On screen, Turner, who discovered 18-year-old Anna Mae Bullock in 1959 and changed her name to Tina Turner, came across as a harshly demanding bandleader who would burn his wife with cigarettes if he felt she was out of line. (It's unclear whether the two were ever actually married; in a recent interview, Turner claimed they never were.)

The movie depicted Turner as a cocaine-snorting monster, a goateed, control-freak clothes horse ultimately unable to keep Tina under his thumb as the couple scored hit after hit, peaking with the brilliant Phil Spector production "River Deep, Mountain High" in 1966 and Creedence Clearwater Revival cover "Proud Mary" in 1971.

Was it unfair that Ike Turner's role as the heavy in the redemptive story of Tina Turner's rise to long-legged and strong-willed superstardom outweighed his many musical accomplishments in the pop- culture consciousness?

He thought it was.

"They had to have a villain, so they made a villain out of me," Turner told The Inquirer in a 2001 interview on the occasion of the release of his 2001 comeback album

Here and Now

, which showed him, at 70, still to be a boogie piano virtuoso. "They tore down what it took my life to build. That movie's nothing like me."

Yesterday, a representative for Tina Turner told the Internet gossip site TMZ.com: "Tina is aware that Ike passed away earlier today. She has not had any contact with him in 35 years. No further comment will be made." (The couple actually split 32 years ago, during a 1975 concert tour.)

Turner was particularly aggrieved by the scene in the movie that depicts him raping Tina, which he contended never occurred. He claimed he had signed away his right to sue for $40,000, which he said he gladly accepted when his life was ruled by cocaine.

But while Turner argued that he was unfairly demonized, he didn't do such a good job of denying his wrongdoing in

Takin' Back My Name

, his 1999 autobiography.

"Sure, I've slapped Tina. We had fights and there have been times when I punched her without thinking," he wrote. "But I never beat her. . . . I did no more to Tina than I would mind somebody doing to my mother in the same circumstances."

Turner may have been dogged by his bad reputation, but in recent years he attained a level of respectability, and never stopped making music.

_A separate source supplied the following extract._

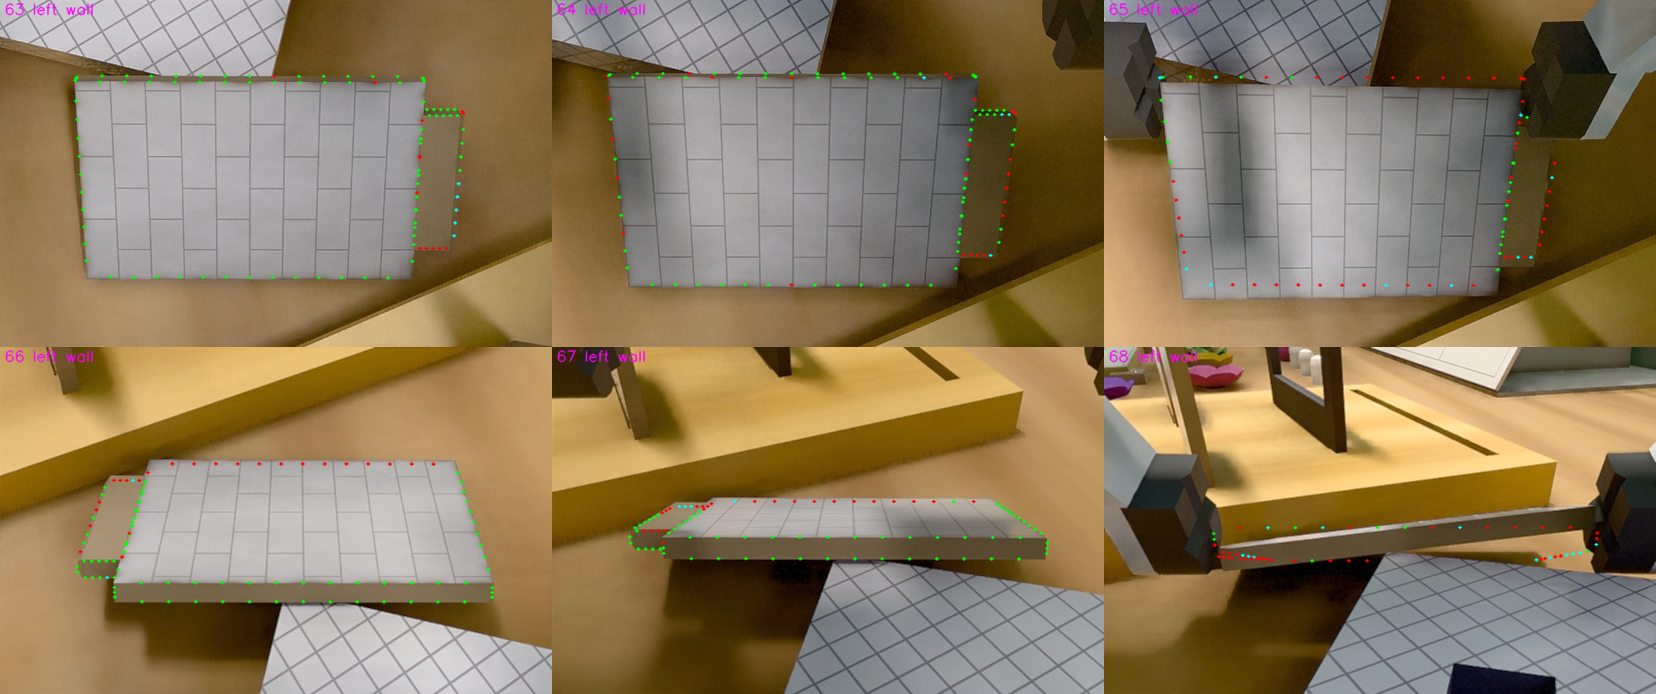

In 2004, he was given a Heroes Award from the Memphis branch of the Recording Academy, whose president, Neal Portnow, yesterday called him "one of rock-and-roll's great architects."

In 2005, he played piano on "Every Planet We Reach Is Dead," on

Demon Days

, the album by the Brit-rock band Gorillaz. This year, he won the best traditional blues album Grammy for

Risin' With the Blues

, a rough-and-ready platter that carried his trademark sense of danger. And next year he will be heard from posthumously on a potentially mind-blowing collaboration with the blues-rock band the Black Keys and hip-hop producer Danger Mouse.